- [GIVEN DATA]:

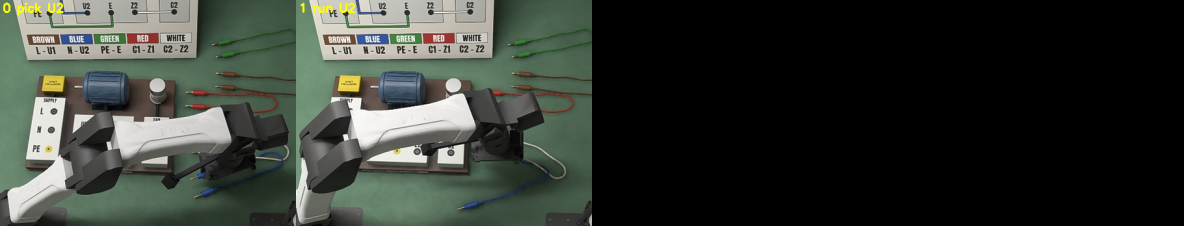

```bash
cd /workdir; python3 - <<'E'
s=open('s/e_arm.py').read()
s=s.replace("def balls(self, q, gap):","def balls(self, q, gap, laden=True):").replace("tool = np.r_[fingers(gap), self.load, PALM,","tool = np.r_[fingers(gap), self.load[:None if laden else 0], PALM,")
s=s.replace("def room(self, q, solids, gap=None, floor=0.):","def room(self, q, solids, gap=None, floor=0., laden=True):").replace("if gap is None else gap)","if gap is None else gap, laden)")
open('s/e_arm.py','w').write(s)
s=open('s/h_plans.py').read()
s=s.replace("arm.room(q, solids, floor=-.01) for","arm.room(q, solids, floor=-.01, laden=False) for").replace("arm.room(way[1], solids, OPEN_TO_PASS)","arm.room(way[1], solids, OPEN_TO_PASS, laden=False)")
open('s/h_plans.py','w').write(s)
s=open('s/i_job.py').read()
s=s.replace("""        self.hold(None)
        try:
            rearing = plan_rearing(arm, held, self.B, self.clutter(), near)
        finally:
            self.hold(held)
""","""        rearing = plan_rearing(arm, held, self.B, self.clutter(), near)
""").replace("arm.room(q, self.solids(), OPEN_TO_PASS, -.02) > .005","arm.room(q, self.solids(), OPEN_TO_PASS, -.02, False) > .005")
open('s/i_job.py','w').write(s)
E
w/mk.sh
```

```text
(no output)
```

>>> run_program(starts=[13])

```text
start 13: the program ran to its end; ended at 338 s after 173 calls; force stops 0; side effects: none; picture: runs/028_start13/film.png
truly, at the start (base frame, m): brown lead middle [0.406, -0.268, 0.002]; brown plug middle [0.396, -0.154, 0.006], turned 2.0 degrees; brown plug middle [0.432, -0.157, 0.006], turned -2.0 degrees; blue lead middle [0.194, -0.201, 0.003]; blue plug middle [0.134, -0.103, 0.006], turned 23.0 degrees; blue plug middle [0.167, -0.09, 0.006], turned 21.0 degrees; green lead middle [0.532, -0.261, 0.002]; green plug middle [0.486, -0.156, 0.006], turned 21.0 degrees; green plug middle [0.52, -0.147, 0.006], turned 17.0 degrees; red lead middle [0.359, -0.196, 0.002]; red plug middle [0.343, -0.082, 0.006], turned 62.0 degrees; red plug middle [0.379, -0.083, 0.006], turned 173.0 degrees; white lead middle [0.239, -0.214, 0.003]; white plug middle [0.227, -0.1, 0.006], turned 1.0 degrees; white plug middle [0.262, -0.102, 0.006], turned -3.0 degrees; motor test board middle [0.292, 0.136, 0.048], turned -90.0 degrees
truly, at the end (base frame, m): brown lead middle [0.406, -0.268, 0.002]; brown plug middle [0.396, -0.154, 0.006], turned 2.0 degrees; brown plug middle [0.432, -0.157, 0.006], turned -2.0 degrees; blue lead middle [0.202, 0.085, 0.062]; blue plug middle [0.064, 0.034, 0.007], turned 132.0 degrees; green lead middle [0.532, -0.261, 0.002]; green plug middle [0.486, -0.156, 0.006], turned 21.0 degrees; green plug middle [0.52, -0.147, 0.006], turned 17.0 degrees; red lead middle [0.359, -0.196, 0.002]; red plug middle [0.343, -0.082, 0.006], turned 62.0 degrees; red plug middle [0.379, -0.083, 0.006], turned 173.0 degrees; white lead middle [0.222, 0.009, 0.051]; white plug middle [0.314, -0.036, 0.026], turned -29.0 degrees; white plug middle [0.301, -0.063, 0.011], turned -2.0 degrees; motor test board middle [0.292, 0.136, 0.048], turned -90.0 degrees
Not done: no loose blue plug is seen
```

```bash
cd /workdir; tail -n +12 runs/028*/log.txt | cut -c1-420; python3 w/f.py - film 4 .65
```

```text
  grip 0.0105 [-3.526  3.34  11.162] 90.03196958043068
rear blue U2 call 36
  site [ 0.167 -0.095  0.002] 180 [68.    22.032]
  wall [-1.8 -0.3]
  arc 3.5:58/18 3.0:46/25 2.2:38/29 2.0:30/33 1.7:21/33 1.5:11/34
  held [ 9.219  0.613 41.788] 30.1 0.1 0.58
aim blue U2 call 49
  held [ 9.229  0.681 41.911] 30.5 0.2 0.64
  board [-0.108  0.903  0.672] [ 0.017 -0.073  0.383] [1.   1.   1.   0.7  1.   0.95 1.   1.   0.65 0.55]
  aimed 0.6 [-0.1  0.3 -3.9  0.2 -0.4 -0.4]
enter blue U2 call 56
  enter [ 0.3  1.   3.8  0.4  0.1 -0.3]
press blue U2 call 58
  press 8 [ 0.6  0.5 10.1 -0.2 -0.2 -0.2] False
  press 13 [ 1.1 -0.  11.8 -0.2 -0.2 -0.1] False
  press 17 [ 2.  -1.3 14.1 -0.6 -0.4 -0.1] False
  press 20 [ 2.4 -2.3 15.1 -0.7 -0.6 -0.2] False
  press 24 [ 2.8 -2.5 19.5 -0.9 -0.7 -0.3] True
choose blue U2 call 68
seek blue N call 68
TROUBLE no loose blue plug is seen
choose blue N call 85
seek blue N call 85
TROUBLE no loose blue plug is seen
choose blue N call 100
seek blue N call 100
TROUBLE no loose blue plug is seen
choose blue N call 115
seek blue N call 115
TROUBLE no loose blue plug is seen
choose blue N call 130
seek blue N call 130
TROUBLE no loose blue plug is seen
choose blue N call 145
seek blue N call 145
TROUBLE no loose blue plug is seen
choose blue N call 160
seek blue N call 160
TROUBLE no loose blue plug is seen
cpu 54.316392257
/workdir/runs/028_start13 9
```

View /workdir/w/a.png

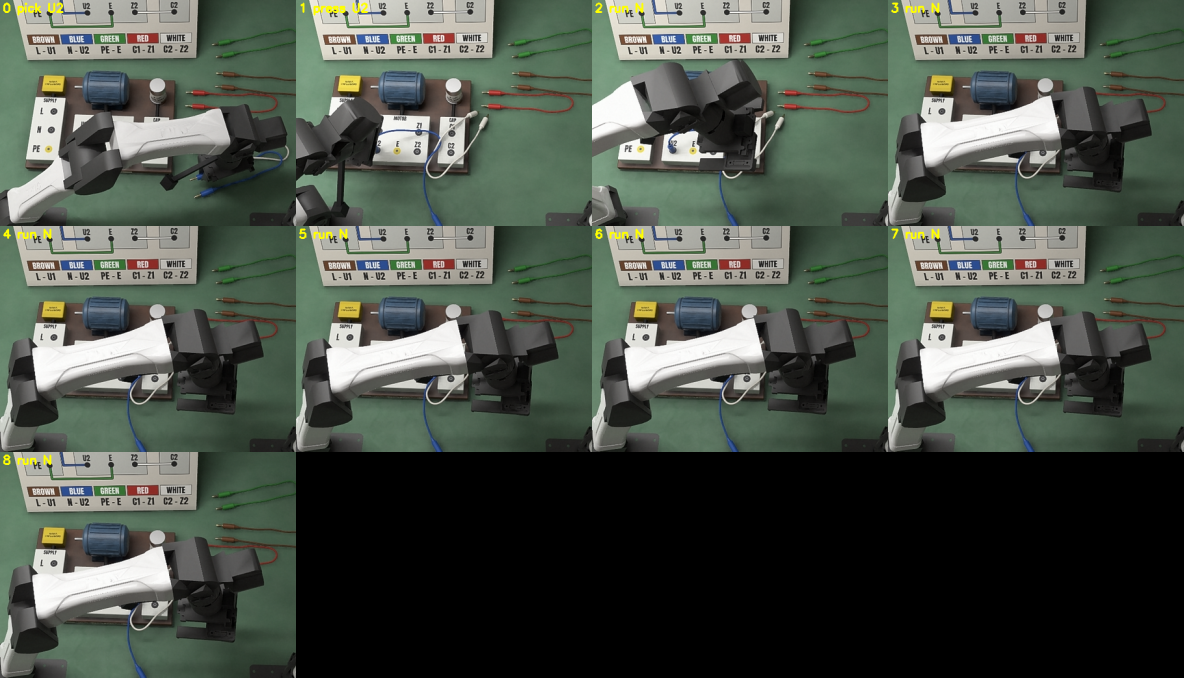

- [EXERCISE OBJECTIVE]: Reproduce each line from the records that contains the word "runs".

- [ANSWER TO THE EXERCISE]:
start 13: the program ran to its end; ended at 338 s after 173 calls; force stops 0; side effects: none; picture: runs/028_start13/film.png
cd /workdir; tail -n +12 runs/028*/log.txt | cut -c1-420; python3 w/f.py - film 4 .65
/workdir/runs/028_start13 9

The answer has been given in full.